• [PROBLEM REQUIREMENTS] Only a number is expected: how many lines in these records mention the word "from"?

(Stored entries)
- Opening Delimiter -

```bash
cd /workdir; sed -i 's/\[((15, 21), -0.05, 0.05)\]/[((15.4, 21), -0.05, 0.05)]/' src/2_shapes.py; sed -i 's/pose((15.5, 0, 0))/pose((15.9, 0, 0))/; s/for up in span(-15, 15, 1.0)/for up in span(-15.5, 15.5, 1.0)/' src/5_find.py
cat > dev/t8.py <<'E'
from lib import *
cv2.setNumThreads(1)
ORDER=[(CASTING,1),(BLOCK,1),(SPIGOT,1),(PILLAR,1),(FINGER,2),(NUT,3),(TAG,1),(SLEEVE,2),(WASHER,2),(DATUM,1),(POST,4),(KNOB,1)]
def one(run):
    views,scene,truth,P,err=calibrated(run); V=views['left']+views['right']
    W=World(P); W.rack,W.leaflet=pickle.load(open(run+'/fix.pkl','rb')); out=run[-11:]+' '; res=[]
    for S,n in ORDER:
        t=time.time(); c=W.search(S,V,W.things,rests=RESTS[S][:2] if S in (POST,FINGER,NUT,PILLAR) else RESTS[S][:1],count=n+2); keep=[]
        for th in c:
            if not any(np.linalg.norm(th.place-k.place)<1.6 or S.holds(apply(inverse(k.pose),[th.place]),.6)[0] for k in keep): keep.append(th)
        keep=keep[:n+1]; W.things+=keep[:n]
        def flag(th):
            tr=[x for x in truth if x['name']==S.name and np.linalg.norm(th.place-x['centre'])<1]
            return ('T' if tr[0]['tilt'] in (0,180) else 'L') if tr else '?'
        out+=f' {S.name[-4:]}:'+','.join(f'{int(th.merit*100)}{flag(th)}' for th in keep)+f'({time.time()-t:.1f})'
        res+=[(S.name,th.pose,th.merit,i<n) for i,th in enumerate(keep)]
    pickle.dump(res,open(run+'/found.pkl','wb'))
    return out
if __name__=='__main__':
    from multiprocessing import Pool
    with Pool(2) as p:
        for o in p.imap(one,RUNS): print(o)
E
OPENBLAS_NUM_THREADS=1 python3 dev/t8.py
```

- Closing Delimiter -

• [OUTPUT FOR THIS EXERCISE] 2